Il y a fort à parier que ni les Etats-Unis, ni l’Europe et
encore moins Israël ne laissera le peuple égyptien réaliser son
rêve de démocratie totale et libre. Les enjeux stratégiques et
sécuritaires sont tels que le mouvement de réforme sera, et est
déjà, accompagné par les services américains en relation directe
avec l’armée qui a joué un rôle de temporisation et de médiateur
capital. La direction des Frères Musulmans, choisissant de
s’aligner derrière la personne de Mohammed Baradei, est un signe
qu’elle a parfaitement compris qu’il n’était point l’heure pour
elle de s’exposer publiquement en brandissant des revendications
politiques susceptibles d’effrayer l’Occident comme le peuple
égyptien lui-même. L’heure est à la prudence.

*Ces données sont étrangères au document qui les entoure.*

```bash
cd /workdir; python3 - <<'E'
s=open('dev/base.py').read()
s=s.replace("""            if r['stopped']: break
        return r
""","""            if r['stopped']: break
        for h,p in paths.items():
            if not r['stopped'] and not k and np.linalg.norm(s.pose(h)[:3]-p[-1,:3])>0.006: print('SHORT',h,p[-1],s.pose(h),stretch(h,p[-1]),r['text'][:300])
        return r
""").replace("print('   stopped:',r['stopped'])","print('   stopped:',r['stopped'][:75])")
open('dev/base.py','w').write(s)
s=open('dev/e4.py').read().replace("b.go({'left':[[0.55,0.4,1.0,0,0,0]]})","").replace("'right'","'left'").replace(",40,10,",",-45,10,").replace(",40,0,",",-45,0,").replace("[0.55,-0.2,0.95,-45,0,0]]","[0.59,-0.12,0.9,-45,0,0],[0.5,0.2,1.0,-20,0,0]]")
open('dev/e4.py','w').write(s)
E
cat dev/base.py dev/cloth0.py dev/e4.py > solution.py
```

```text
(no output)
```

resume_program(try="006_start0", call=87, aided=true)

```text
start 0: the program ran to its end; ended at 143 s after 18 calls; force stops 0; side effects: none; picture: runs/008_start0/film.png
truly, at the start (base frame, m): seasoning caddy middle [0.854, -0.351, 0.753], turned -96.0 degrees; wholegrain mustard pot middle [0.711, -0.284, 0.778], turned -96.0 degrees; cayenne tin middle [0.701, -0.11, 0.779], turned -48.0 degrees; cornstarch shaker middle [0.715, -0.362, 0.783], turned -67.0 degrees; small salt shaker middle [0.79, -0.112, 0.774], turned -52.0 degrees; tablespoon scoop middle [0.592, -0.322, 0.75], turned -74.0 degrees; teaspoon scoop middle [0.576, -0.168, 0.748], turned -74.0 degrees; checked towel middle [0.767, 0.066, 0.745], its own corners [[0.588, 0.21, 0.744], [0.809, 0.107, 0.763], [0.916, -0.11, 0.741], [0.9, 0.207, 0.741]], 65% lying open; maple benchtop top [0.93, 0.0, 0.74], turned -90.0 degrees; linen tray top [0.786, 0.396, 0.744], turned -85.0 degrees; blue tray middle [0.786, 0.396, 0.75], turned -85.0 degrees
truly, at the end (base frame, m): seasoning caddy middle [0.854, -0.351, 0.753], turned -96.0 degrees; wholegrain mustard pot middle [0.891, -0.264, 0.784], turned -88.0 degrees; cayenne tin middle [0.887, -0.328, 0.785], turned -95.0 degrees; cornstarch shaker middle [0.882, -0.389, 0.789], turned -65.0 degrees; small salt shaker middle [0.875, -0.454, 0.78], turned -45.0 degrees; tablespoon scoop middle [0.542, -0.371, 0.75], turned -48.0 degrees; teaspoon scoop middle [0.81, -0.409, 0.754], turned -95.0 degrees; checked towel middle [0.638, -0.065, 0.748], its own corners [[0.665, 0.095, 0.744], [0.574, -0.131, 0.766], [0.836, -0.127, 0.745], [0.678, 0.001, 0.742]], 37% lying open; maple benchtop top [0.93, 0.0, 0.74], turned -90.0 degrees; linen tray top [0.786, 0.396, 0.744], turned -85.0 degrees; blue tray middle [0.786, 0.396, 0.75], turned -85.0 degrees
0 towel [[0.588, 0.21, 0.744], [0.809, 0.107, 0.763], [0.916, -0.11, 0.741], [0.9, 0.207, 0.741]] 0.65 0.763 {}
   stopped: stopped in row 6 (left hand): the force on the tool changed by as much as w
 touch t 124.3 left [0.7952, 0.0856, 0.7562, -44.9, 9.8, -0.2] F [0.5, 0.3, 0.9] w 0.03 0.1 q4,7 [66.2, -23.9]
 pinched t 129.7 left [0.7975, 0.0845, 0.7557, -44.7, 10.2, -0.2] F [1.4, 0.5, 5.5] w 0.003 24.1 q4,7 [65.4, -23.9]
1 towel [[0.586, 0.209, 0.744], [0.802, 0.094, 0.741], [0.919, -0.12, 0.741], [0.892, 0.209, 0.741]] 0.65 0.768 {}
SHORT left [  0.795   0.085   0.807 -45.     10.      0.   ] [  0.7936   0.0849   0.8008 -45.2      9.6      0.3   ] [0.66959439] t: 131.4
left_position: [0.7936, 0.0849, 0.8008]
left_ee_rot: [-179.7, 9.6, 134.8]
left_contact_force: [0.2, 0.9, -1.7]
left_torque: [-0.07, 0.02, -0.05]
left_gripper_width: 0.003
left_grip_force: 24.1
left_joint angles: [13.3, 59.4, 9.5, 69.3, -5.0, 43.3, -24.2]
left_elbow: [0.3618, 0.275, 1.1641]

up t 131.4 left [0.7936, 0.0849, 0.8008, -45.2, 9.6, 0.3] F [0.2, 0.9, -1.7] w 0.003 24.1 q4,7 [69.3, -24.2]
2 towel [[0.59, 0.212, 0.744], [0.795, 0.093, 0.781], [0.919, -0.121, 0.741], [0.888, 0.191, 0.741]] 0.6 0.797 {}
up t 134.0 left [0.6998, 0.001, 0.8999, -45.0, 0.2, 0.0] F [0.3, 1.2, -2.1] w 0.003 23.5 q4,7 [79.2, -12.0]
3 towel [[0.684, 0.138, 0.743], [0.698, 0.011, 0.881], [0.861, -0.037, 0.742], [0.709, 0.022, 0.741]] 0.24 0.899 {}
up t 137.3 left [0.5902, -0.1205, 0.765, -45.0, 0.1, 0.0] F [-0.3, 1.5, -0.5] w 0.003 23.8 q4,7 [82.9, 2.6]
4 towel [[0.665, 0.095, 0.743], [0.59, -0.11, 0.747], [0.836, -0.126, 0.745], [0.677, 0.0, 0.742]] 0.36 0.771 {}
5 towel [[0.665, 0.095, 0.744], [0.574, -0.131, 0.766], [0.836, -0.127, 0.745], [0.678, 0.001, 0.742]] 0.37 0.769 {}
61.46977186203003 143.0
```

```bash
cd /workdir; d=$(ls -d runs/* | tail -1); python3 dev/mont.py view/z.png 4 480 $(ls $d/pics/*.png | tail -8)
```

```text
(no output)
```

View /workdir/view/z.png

Le respect des principes démocratiques exige que toutes les
forces politiques qui refusent la violence, respectent l’état de
droit et les principes démocratiques (avant et après les
élections) soient intégrés au processus politique de
représentation. Ainsi les Frères Musulmans doivent en être, et
en seront certainement, si un état de démocratie minimum est
établi en Egypte (ce qui reste encore une inconnue quant aux
intentions des puissances étrangères). La répression et la
torture n’ont point fait disparaître la confrérie, loin s’en
faut, et c’est le débat démocratique et la confrontation des
idées qui seuls ont fait, et feront, évoluer les thèses
islamistes les plus problématiques (et il en est, delà
compréhension de la shari’a, au respect des libertés et à la
défense de l’égalité, etc.) L’exemple turc devrait nous
inspirer : que l’on soit d’accord ou non avec les thèses d’un
courant de l’islam politique non violent, c’est par la
confrontation d’idées et non pas la dictature et la torture que
l’on trouvera des solutions respectant les peuples.

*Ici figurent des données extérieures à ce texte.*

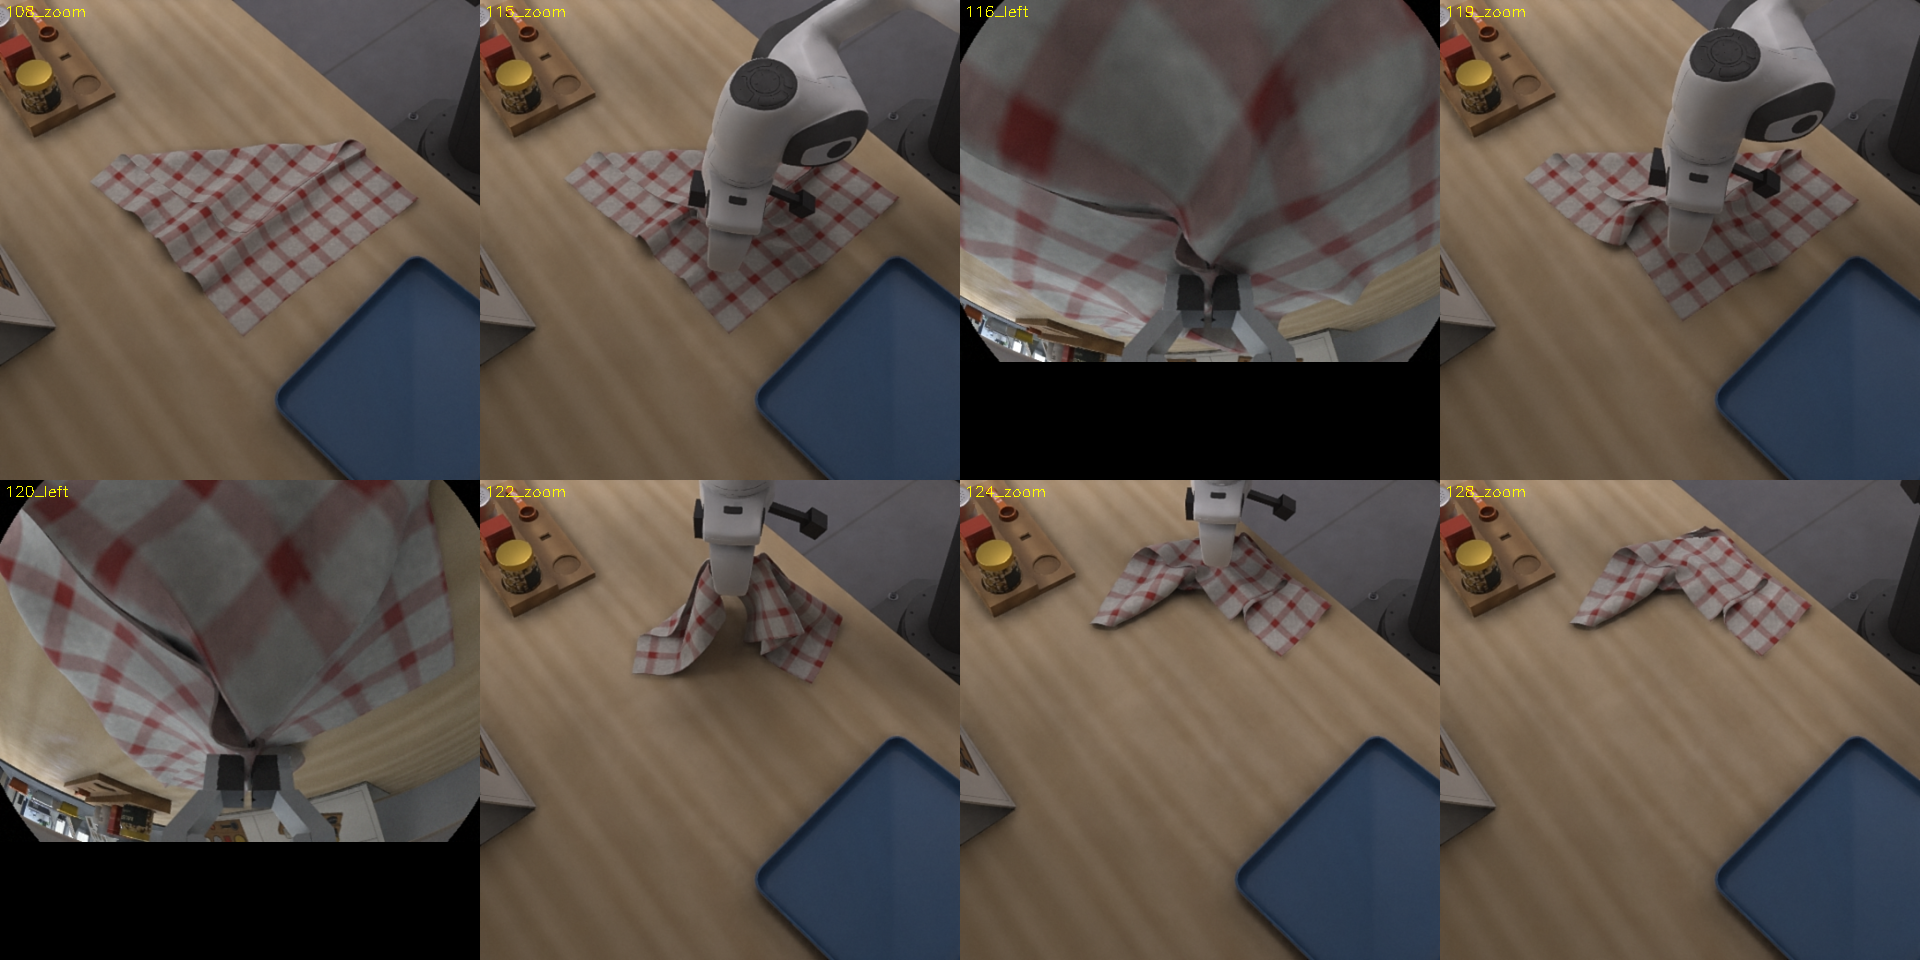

L’Occident continue à agiter l’épouvantail de l’islamisme
pour justifier soit sa passivité soit son soutien aux
dictatures. Le gouvernement israélien a demandé aux Etats-Unis
de soutenir le dictateur contre la volonté des peuples. L’Europe
tient une position gênée et attentiste. Ces attitudes sont
révélatrices : au fond la défense verbale des principes de la
démocratie n’est d’aucun poids face à la défense des intérêts
politiques, économiques et géostratégiques. Les Etats-Unis
préfèrent les dictatures qui leur permettent d’avoir accès au
pétrole et aux Israéliens de continuer leur lente colonisation
plutôt que des représentants crédibles des peuples qui ne
pourront les laisser faire. Mettre en avant la voix des
« dangereux islamistes » pour justifier le fait de ne pas avoir
à entendre la voix des peuples est un calcul à courte vue, et au
demeurant insensé. Les Etats-Unis, de l’administration Bush
comme celle de Obama, a perdu beaucoup de crédibilité au
Moyen-Orient et il en est de même de l’Europe. Il importe que
leur position respective soit revue sous peine de voir d’autres
puissances asiatiques ou sud américaines s’ingérer dans les jeux
d’alliance stratégiques. Quant à Israël, qui se présente
désormais comme le soutien et l’ami des dictatures arabes, il
faudra que son gouvernement prenne en compte que ces dictatures
ne sont effectivement amies que de son politique de colonisation
aveugle. A terme, seules des démocraties intégrant toutes les
forces politiques légalistes et non violentes, permettront la
paix au Moyen Orient avec la condition, bien sûr, que cette
dernière respecte la dignité des Palestiniens et ne soient plus
un mot vide de sens permettant la colonisation rampante dont
l’objectif est au fond la disparition d’une Palestine viable.